Sven Giegold
Foto: dts Nachrichtenagentur
München – Nachdem der Bundesfinanzhof dem globalisierungskritischen Netzwerk Attac die Gemeinnützigkeit aberkannt hat, hat der Grünen-Europapolitiker und Attac-Mitbegründer Sven Giegold die Entscheidung scharf kritisiert.

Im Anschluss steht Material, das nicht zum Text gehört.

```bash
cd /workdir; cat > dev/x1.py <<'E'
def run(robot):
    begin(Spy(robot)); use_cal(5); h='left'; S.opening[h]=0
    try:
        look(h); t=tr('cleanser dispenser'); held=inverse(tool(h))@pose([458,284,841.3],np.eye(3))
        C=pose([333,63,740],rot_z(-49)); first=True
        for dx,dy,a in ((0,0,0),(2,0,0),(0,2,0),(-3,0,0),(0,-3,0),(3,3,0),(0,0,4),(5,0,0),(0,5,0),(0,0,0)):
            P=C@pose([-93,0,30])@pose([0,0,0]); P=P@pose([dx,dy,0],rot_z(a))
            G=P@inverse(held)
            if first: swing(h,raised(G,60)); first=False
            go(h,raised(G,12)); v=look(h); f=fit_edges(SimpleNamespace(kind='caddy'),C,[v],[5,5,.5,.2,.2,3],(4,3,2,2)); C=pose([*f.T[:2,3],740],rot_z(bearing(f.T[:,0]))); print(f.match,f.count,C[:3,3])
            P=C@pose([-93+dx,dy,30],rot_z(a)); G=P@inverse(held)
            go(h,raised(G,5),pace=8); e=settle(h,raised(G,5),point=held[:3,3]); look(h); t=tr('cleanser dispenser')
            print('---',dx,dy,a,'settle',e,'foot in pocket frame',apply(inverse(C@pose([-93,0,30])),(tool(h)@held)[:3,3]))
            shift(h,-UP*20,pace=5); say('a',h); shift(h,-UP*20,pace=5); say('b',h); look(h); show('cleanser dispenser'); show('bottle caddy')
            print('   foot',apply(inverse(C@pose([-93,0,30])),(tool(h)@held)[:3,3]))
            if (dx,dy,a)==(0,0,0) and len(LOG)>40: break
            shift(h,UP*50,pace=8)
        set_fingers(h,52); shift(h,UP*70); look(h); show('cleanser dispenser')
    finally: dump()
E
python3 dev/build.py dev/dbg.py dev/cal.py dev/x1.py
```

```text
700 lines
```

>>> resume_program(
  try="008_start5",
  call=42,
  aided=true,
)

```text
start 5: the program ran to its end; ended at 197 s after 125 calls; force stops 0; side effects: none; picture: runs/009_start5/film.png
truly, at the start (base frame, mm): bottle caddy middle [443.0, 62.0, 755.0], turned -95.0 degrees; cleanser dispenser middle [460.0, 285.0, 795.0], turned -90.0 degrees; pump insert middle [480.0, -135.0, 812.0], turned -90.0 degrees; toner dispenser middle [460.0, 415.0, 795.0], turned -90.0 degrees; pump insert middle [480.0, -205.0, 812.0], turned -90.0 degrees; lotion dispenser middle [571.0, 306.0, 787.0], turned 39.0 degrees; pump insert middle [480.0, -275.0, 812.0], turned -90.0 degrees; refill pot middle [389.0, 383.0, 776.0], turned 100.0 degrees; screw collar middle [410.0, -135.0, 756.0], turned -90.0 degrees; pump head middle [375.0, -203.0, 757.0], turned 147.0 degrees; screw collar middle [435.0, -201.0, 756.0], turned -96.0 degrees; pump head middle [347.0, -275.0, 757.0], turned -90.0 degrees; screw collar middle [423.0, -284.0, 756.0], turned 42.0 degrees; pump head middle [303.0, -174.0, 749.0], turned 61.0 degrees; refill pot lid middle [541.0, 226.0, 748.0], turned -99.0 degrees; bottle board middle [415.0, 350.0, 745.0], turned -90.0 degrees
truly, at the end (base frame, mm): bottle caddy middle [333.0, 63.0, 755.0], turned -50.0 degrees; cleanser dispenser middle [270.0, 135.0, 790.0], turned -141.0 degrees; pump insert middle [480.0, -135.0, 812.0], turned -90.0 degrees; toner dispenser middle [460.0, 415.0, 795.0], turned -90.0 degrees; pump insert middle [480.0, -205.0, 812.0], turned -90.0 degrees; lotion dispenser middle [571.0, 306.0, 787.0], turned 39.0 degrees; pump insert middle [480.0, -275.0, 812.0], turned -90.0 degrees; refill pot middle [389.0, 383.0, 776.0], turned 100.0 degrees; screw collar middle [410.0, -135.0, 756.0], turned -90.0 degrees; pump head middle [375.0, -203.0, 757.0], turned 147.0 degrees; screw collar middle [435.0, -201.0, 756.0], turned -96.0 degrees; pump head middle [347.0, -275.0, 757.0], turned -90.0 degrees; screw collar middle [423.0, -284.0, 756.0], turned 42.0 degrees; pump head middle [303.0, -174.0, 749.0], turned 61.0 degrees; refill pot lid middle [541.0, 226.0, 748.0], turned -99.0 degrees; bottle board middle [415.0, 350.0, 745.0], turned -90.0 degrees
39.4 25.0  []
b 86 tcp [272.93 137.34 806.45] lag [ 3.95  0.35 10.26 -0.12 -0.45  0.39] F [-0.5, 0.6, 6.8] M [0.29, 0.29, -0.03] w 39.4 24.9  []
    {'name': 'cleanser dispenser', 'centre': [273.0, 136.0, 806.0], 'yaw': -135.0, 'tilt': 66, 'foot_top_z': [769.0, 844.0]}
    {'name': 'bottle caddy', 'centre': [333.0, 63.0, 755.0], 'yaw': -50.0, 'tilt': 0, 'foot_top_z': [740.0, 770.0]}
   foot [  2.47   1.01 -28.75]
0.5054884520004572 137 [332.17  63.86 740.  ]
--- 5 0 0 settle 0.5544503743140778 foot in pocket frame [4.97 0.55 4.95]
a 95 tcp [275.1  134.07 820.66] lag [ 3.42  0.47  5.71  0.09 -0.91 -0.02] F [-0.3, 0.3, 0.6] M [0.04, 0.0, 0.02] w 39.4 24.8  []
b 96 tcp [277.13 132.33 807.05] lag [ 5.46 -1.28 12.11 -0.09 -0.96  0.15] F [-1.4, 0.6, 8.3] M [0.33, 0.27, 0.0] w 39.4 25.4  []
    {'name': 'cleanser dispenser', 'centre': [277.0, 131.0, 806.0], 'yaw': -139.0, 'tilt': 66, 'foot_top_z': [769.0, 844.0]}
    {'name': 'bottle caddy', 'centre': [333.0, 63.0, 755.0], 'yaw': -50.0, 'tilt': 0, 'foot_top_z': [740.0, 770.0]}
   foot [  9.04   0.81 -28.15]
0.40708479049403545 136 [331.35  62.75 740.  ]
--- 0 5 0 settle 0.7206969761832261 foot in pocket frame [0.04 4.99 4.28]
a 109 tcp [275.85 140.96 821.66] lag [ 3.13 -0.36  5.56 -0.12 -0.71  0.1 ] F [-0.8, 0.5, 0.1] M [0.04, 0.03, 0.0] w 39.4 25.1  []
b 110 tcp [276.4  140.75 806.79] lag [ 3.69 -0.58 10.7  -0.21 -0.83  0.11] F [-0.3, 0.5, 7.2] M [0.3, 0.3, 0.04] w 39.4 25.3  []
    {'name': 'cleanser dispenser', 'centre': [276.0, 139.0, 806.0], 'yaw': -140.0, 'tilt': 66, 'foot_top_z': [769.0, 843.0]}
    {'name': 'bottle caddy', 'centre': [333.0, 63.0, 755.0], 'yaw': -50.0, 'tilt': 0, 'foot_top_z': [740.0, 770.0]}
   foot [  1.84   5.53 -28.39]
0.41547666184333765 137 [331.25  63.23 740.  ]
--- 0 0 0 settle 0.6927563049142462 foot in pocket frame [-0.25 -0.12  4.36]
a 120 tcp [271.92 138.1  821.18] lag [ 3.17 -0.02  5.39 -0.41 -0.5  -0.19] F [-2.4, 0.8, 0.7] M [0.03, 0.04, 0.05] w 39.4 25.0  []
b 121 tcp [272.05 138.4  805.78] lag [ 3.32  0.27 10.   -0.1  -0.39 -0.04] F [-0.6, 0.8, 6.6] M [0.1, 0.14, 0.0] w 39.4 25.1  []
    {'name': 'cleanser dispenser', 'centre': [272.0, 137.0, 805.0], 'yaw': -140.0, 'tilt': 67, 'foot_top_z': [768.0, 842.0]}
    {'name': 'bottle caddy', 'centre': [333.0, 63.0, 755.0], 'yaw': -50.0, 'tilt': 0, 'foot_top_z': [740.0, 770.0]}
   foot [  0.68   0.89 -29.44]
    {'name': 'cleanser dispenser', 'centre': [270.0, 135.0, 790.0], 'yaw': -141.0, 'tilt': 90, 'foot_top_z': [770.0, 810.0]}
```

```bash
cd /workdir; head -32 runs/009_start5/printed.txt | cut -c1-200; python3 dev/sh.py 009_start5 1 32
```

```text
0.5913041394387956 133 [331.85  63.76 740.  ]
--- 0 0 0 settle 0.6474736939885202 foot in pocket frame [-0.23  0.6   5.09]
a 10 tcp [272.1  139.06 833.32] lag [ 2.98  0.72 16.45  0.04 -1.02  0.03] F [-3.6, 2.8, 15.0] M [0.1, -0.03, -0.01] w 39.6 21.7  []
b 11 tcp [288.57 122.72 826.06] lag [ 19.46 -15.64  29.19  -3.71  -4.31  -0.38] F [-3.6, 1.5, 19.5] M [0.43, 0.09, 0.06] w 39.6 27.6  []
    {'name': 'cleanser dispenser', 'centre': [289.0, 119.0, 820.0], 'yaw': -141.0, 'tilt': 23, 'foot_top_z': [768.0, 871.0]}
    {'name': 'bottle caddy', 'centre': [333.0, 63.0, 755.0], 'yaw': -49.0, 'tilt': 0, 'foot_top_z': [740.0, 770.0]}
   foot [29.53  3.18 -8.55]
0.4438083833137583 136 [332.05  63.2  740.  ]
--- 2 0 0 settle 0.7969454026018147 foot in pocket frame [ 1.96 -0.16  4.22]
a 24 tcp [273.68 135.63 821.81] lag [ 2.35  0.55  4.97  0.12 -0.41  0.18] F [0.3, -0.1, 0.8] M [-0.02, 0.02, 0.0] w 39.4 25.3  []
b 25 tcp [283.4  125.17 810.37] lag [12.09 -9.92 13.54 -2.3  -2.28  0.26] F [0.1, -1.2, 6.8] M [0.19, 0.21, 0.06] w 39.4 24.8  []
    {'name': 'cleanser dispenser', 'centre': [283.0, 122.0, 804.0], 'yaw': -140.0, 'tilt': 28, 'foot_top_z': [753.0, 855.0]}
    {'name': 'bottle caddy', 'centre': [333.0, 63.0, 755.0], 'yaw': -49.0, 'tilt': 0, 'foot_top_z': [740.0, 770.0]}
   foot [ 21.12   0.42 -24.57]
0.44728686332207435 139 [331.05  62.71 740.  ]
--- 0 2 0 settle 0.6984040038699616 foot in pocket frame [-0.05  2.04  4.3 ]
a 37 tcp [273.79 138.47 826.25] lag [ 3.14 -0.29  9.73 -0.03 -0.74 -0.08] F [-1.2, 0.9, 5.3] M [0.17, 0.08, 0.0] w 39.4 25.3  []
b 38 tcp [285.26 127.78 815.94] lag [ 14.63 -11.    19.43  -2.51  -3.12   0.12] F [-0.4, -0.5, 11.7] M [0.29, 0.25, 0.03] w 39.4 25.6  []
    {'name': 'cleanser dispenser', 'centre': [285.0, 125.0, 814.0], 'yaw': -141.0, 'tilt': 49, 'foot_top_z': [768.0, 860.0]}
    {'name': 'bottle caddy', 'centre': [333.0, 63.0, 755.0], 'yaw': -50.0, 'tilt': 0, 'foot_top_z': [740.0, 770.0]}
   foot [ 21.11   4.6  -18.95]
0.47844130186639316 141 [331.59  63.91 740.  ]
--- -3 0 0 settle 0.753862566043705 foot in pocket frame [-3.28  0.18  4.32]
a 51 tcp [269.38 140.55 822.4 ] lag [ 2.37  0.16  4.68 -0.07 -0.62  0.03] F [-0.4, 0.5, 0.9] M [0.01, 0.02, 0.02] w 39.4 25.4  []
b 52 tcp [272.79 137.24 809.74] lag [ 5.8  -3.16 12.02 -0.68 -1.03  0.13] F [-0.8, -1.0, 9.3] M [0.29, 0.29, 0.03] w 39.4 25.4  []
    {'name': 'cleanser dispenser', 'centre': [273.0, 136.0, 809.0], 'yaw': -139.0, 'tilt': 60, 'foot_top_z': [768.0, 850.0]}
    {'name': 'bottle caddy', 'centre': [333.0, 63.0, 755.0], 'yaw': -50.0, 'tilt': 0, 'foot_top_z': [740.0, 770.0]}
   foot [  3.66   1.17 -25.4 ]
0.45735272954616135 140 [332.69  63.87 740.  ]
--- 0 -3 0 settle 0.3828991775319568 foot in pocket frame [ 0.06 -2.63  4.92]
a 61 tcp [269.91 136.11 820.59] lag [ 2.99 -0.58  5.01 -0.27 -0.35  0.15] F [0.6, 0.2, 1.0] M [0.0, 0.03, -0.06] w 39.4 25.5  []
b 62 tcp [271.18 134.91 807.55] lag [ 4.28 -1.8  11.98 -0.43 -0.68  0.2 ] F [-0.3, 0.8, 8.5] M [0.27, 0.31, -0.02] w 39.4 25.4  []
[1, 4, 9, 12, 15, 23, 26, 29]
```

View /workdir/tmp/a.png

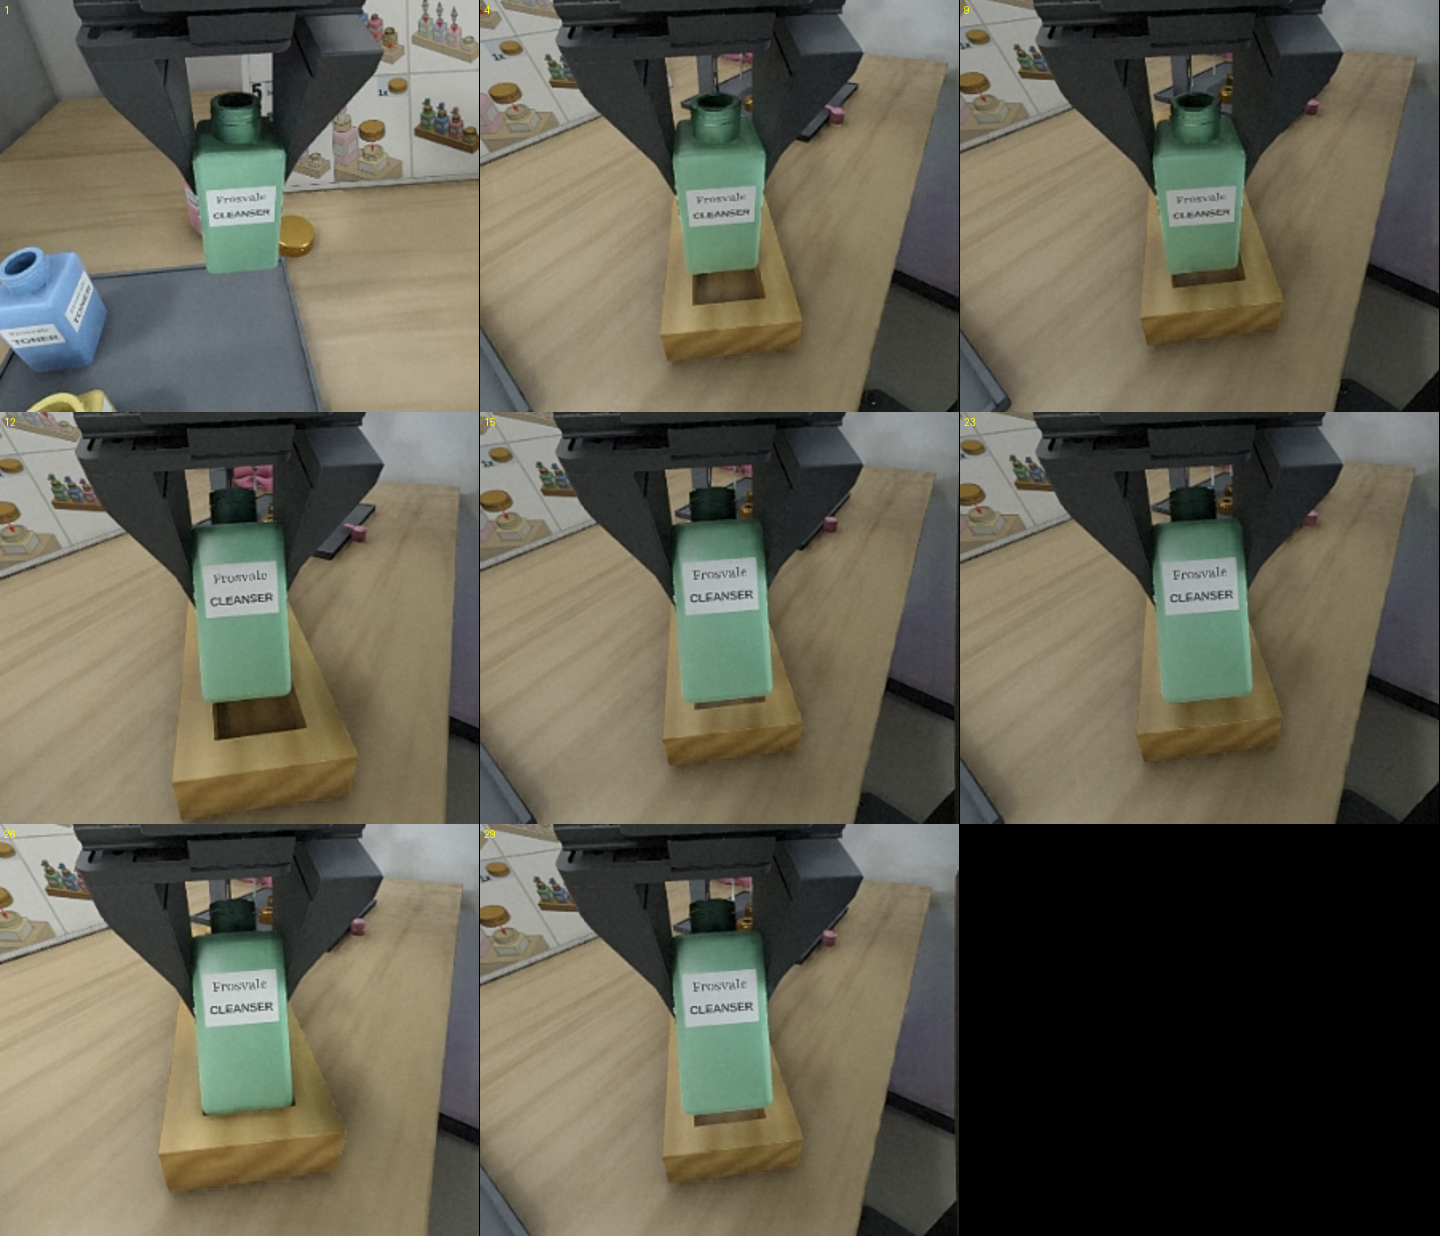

„Das ist ein schwarzer Tag für die Demokratie in unserem Land“, sagte er am Dienstag dem Sender „Tagesschau24“. Die Entscheidung des Münchener Gerichts bedeute, dass die Lobbyausgaben mächtiger Wirtschaftsunternehmen von der Steuer absetzbar seien, aber Spenden an Organisationen der kritischen Zivilgesellschaft in Zukunft nicht mehr gemeinnützig seien. „Damit werden relevante Teile der kritischen Zivilgesellschaft in Rechtsunsicherheit gebracht“, so Giegold.
Der Bundesfinanzhof hatte zuvor entschieden, dass Attac wegen tagespolitischem Aktivismus nicht gemeinnützig sein könne. Dabei gehe es nicht um die politischen Inhalte von Attac, sondern darum, dass politischer Aktivismus allgemein nicht mit der Gemeinnützigkeit vereinbar sei, hieß es zur Urteilsbegründung. (dts Nachrichtenagentur)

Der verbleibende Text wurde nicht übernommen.